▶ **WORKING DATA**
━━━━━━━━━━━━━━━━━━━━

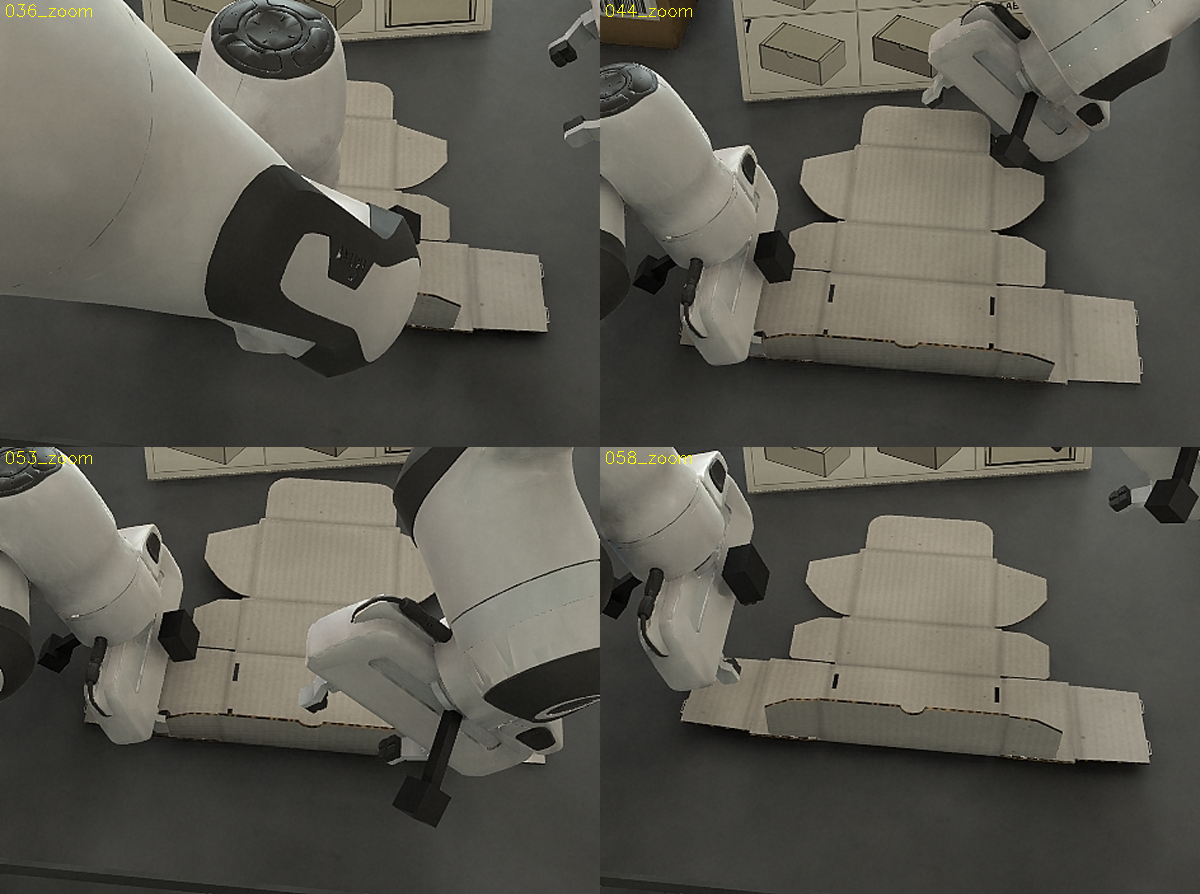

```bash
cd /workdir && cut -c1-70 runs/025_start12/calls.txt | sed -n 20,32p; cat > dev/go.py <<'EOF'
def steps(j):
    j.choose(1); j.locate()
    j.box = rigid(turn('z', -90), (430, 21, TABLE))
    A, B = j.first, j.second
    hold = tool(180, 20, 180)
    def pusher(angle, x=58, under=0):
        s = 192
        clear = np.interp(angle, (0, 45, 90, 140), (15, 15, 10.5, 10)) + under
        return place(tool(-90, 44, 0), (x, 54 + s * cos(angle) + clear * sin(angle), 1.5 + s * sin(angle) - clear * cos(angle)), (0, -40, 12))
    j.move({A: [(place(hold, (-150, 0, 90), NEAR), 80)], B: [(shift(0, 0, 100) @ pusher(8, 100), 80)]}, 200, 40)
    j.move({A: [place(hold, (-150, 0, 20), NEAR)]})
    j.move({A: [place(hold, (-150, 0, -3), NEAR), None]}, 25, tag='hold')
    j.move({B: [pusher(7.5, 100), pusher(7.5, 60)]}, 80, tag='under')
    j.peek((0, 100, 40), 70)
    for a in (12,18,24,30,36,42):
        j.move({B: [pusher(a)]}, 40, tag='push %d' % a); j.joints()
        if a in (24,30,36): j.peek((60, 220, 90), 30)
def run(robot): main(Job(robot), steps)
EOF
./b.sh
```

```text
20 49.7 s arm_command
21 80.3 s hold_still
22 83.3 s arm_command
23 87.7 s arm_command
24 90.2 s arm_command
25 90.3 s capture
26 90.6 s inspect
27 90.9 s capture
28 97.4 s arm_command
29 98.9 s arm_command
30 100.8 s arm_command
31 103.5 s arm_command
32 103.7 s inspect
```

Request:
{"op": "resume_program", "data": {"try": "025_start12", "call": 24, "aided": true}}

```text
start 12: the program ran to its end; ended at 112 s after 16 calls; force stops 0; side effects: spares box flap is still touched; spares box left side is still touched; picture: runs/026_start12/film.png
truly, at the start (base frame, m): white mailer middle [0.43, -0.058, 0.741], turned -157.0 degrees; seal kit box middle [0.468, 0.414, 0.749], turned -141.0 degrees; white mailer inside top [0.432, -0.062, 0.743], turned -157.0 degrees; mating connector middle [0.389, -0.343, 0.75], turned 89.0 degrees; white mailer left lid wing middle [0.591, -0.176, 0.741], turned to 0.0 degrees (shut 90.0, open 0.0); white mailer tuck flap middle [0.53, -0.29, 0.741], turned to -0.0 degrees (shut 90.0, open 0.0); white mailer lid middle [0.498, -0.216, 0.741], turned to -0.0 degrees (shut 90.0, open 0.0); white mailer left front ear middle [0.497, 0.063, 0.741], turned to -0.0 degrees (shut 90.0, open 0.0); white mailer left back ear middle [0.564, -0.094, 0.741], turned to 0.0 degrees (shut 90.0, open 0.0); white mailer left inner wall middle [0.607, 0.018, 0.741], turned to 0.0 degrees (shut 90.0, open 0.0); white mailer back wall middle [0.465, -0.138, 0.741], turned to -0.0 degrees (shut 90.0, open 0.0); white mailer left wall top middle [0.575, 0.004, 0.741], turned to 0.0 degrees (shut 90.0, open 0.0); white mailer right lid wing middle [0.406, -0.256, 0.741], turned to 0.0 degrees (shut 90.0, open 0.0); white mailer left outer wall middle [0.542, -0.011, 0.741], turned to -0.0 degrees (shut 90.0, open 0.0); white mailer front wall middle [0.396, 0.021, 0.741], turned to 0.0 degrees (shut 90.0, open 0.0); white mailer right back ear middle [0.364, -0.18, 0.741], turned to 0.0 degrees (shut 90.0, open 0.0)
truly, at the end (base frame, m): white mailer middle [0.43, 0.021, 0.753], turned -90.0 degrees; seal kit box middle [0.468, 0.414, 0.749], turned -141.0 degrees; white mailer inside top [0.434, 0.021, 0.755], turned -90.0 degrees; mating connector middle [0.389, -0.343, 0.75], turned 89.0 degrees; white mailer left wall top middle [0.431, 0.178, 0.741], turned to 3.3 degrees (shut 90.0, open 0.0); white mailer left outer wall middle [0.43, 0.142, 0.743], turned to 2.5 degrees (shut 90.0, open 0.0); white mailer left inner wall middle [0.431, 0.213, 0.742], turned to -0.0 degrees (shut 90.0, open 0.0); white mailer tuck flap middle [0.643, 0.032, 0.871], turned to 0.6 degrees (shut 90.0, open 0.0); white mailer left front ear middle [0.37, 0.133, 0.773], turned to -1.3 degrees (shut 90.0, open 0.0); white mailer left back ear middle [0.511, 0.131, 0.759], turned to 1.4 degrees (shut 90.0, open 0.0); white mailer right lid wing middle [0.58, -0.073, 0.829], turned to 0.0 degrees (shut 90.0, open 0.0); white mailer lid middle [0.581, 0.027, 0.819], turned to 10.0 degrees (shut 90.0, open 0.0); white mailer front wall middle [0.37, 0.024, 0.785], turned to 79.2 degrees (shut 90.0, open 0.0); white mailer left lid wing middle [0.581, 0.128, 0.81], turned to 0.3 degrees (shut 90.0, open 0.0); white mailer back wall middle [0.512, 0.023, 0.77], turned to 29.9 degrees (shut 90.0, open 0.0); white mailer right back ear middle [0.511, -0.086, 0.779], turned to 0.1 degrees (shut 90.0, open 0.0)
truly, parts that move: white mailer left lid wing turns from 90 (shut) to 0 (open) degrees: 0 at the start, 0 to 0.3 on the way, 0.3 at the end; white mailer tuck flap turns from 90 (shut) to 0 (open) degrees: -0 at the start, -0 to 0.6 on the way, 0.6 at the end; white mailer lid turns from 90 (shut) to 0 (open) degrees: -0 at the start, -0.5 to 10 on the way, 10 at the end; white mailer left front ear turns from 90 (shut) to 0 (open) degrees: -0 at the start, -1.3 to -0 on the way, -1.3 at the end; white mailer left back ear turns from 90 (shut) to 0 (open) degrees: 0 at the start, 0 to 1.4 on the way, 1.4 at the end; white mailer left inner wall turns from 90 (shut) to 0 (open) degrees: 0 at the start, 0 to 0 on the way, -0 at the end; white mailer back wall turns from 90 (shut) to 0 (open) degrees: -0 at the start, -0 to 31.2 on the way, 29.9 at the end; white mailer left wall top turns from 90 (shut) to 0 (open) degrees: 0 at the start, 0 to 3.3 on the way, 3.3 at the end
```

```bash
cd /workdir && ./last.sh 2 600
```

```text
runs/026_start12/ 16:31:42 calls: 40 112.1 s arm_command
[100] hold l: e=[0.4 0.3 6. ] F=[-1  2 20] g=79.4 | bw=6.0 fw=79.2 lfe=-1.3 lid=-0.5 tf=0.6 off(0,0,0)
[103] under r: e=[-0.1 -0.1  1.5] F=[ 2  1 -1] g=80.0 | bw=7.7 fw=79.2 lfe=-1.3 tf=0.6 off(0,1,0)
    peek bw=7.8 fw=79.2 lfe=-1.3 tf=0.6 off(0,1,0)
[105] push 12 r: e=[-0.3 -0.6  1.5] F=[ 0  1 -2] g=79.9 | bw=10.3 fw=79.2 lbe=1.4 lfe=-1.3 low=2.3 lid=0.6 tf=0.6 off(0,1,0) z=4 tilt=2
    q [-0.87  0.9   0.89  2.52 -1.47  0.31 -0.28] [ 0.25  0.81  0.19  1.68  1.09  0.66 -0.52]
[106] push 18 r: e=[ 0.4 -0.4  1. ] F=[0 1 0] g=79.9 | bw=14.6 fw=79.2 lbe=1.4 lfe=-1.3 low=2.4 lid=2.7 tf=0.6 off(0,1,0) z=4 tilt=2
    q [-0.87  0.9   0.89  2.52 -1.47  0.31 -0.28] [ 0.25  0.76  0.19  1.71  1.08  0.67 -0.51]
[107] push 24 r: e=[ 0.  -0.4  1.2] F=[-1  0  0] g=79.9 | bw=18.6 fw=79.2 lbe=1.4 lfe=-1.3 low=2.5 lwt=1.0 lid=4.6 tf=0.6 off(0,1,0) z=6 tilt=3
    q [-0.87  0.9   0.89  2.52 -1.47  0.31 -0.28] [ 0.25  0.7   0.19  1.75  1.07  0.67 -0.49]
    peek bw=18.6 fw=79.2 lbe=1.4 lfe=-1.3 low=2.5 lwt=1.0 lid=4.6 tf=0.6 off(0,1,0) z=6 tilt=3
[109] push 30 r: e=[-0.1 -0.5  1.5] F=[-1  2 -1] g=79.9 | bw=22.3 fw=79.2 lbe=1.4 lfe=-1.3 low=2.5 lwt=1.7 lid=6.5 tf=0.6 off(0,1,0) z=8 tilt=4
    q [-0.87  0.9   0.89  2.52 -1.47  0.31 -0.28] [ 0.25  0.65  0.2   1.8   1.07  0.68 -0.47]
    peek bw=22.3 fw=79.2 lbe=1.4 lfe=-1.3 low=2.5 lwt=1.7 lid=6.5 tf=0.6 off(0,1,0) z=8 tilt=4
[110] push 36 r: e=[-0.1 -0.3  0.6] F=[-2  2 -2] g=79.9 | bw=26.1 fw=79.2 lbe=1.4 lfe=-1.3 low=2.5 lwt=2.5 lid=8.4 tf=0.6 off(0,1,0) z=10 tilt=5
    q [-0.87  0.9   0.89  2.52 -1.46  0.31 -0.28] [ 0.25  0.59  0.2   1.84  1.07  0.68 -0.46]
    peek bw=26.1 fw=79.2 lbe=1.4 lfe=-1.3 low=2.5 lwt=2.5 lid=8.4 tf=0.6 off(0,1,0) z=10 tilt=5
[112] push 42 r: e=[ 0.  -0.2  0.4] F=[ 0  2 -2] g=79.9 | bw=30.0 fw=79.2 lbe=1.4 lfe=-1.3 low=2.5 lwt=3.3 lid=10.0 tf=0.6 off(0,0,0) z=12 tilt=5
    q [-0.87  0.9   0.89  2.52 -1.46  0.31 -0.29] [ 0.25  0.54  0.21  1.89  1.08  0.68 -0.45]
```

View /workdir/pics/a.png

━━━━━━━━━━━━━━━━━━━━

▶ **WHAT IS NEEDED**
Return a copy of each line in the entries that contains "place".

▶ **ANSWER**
        return place(tool(-90, 44, 0), (x, 54 + s * cos(angle) + clear * sin(angle), 1.5 + s * sin(angle) - clear * cos(angle)), (0, -40, 12))
    j.move({A: [(place(hold, (-150, 0, 90), NEAR), 80)], B: [(shift(0, 0, 100) @ pusher(8, 100), 80)]}, 200, 40)
    j.move({A: [place(hold, (-150, 0, 20), NEAR)]})
    j.move({A: [place(hold, (-150, 0, -3), NEAR), None]}, 25, tag='hold')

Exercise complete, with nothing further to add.